Given the level of propaganda coming from all sides in Libya – and the many uses of it in past “humanitarian interventions”, whether by the US government in Kosovo or Iraq or the Russian government in Chechnya and Georgia, it is impossible to know for certain what is true and what isn’t in reports from Libya (the amount of propaganda has been so huge over such a long period that I’m making a separate post on it). However while we may not be getting to see and hear everything that’s going on there, we do know that seems to be partly because Gaddafi’s forces are preventing foreign journalists and aid agencies including the International Committee of the Red Cross, from entering any areas of cities they hold, which means they probably have something to hide (1) – (3). That makes reports from protesters,  opposition groups and from Egyptian migrant workers that Gaddafi’s forces are targeting and killing civilians more credible; as well as reports from the ICRC that they have targeted paramedics and ambulance teams and that Arab journalists working for the BBC were tortured by Gaddafi’s forces (4) – (12). So instituting a no-fly zone and arming the rebels – as they have requested - may be justified. (Though even Amnesty International has sometimes been taken in by propaganda in the short term until it gets to investigate further)

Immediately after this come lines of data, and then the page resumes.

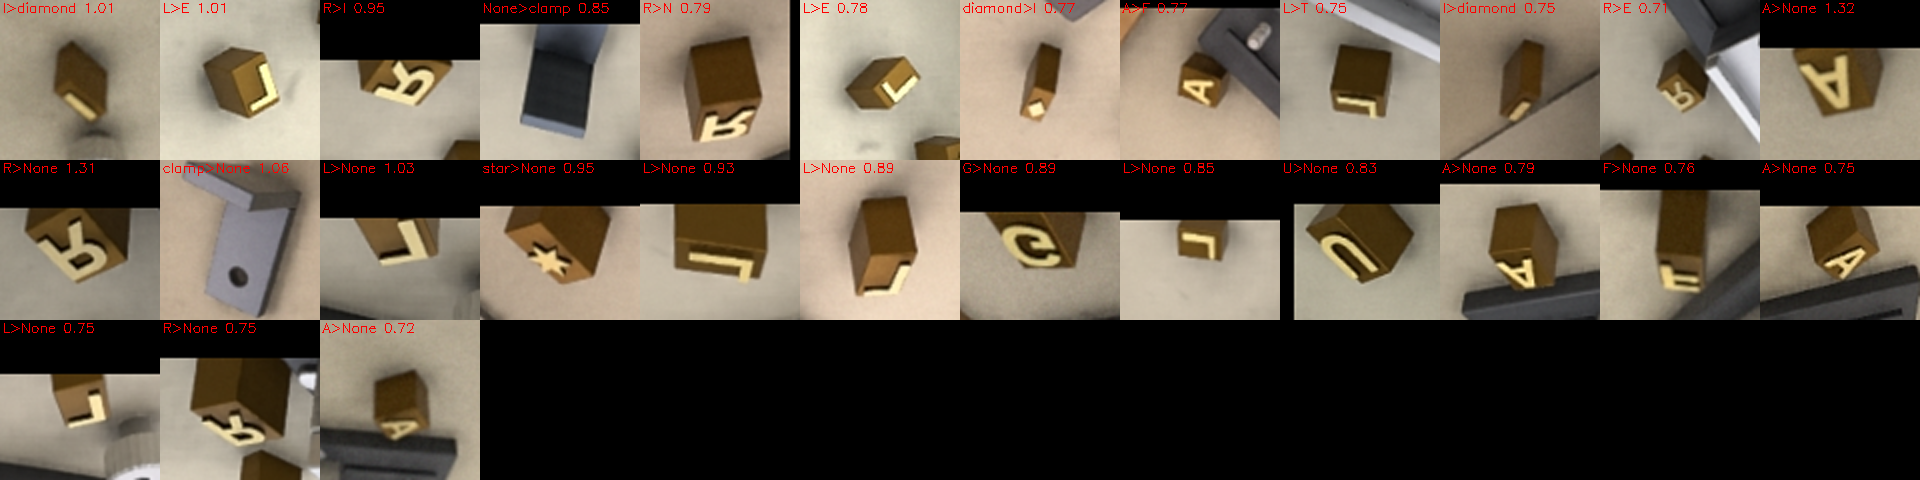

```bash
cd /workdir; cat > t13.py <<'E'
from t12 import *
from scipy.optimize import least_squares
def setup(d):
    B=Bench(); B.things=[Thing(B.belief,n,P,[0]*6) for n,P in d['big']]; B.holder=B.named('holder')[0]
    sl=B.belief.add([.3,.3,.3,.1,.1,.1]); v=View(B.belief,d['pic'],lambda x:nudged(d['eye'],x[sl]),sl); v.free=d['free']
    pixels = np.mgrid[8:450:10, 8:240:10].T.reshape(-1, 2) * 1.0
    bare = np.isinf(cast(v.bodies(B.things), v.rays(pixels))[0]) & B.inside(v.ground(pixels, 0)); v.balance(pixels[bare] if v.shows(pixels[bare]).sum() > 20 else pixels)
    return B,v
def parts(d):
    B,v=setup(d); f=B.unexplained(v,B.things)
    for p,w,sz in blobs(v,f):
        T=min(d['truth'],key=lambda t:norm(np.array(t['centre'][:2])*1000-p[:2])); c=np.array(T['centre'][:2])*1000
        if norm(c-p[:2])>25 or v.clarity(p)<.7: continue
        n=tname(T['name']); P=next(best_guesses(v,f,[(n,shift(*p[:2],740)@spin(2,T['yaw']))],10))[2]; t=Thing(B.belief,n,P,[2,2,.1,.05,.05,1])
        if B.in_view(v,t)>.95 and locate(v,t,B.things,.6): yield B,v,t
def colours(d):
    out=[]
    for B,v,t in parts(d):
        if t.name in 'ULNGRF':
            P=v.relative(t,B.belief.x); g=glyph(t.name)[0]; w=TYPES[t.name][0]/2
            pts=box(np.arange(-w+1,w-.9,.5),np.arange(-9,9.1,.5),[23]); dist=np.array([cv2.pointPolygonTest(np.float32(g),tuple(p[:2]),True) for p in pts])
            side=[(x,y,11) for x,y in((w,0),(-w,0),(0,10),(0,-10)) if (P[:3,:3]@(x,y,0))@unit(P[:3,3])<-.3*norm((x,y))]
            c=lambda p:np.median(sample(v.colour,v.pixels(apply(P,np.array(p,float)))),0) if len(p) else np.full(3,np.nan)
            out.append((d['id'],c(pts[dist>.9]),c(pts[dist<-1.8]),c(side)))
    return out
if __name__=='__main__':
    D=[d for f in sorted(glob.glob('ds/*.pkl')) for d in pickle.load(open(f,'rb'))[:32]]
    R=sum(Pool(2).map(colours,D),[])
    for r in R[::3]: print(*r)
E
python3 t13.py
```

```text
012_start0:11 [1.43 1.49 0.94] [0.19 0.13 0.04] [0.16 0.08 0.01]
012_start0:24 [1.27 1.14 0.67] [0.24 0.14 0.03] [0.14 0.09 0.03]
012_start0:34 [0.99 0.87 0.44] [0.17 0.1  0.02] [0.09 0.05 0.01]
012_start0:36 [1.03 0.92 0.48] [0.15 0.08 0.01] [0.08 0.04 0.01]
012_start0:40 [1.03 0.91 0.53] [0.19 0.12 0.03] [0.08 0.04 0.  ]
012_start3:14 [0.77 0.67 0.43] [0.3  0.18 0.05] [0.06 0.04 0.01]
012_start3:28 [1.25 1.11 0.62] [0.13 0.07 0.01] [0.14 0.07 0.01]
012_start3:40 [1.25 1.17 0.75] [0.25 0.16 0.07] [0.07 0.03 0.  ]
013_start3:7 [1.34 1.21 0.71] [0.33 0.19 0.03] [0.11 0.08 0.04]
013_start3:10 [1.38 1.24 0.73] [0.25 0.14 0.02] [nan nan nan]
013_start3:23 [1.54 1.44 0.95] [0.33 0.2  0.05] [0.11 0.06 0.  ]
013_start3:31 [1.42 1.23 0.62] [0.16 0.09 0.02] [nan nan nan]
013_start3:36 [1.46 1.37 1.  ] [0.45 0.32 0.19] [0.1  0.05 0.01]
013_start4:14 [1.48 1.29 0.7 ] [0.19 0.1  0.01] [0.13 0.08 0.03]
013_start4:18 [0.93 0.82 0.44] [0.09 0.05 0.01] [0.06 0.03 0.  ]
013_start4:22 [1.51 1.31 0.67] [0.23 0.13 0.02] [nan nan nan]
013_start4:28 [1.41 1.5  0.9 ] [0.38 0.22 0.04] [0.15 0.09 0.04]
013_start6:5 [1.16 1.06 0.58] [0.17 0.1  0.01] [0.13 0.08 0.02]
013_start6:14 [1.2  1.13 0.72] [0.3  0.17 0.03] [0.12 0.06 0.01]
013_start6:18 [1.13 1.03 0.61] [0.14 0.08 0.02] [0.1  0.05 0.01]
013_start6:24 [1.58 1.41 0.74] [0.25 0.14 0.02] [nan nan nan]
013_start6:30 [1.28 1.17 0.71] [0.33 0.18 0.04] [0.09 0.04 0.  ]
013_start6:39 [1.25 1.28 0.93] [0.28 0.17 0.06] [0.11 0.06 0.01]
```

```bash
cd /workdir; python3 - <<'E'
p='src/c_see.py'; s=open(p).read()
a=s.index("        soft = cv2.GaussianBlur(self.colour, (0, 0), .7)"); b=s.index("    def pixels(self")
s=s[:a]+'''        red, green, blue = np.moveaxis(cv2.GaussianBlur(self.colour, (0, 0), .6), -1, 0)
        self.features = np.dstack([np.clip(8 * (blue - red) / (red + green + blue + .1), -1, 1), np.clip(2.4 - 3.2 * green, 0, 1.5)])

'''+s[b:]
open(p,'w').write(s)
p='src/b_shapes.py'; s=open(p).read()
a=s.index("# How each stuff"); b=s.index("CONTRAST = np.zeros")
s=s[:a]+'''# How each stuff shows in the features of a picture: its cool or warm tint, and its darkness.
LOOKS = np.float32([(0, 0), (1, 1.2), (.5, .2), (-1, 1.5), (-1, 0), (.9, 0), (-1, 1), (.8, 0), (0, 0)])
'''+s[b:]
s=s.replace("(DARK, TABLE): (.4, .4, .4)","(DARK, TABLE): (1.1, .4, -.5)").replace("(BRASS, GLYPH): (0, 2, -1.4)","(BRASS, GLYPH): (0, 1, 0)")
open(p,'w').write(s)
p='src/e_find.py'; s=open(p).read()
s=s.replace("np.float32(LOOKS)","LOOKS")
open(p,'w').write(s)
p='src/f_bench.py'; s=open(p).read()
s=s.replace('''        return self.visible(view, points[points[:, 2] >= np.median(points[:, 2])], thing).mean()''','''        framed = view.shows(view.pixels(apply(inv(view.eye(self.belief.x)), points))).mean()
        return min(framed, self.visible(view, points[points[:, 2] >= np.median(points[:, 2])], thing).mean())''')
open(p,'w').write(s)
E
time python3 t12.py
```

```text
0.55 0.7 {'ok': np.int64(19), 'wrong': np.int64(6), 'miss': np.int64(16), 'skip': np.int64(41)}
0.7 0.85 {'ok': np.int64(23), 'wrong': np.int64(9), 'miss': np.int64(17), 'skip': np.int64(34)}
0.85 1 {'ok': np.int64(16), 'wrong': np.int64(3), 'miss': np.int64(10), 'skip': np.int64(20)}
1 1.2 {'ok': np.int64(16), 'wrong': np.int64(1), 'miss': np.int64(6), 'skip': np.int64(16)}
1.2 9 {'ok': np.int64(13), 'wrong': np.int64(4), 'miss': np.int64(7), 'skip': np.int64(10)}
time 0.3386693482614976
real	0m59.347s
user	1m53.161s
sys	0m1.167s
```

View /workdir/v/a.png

Egyptian migrant workers who had escaped from Zawiya in western Libya told Human Rights Watch that Gaddafi’s forces were opening fire on anyone who left their house. The International Committee of the Red Cross also says Red Crescent ambulance paramedics and clearly marked ambulances were shot by Gaddafi’s forces as they tried to treat the wounded (13) – (14). These are war crimes like similar actions by US forces in the assault on Fallujah in April 2004, when snipers also targeted both civilians and ambulances (15) – (16).

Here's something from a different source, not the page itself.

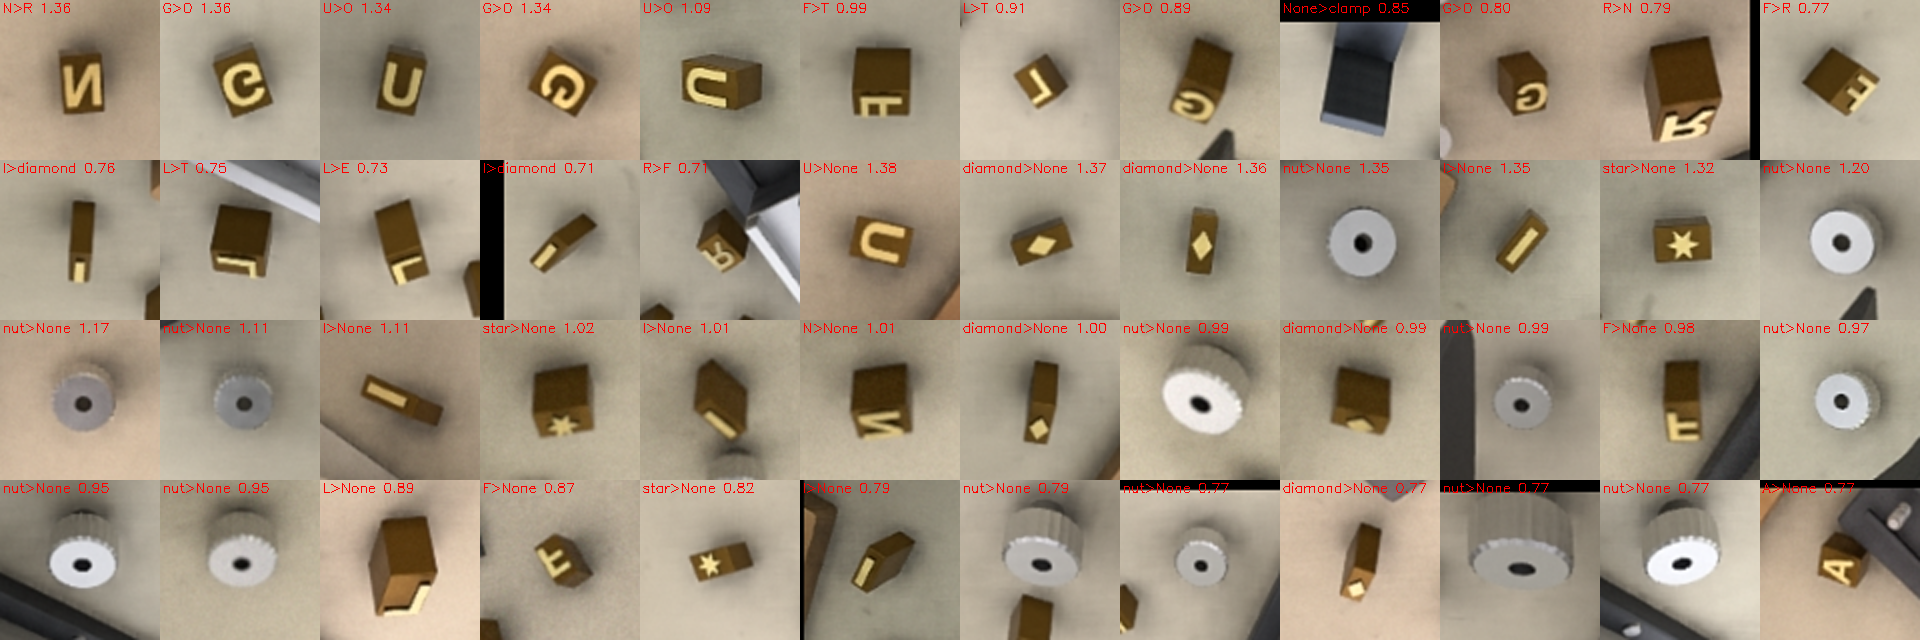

Gaddafi’s forces preventing any foreign journalists or aid organisations entering areas they hold – and opening fire on them, taking them prisoner or torturing them or killing them if they do enter them - suggests that they want to hide the targeting of civilians,  like Sharon’s government in Israel during it’s targeting of Palestinian civilians in offensives in the West Bank ; US forces in Fallujah ; and US missile strikes on the headquarters of Al Jazeera in both Kabul and Baghdad  (17) – (21). (An alternative or additional motive could be fears that spies for the US government and others might pose as journalists – but remember that there is no free media in Libya. There are only state controlled newspapers and TV stations – with journalists who criticise Gaddafi jailed or killed.)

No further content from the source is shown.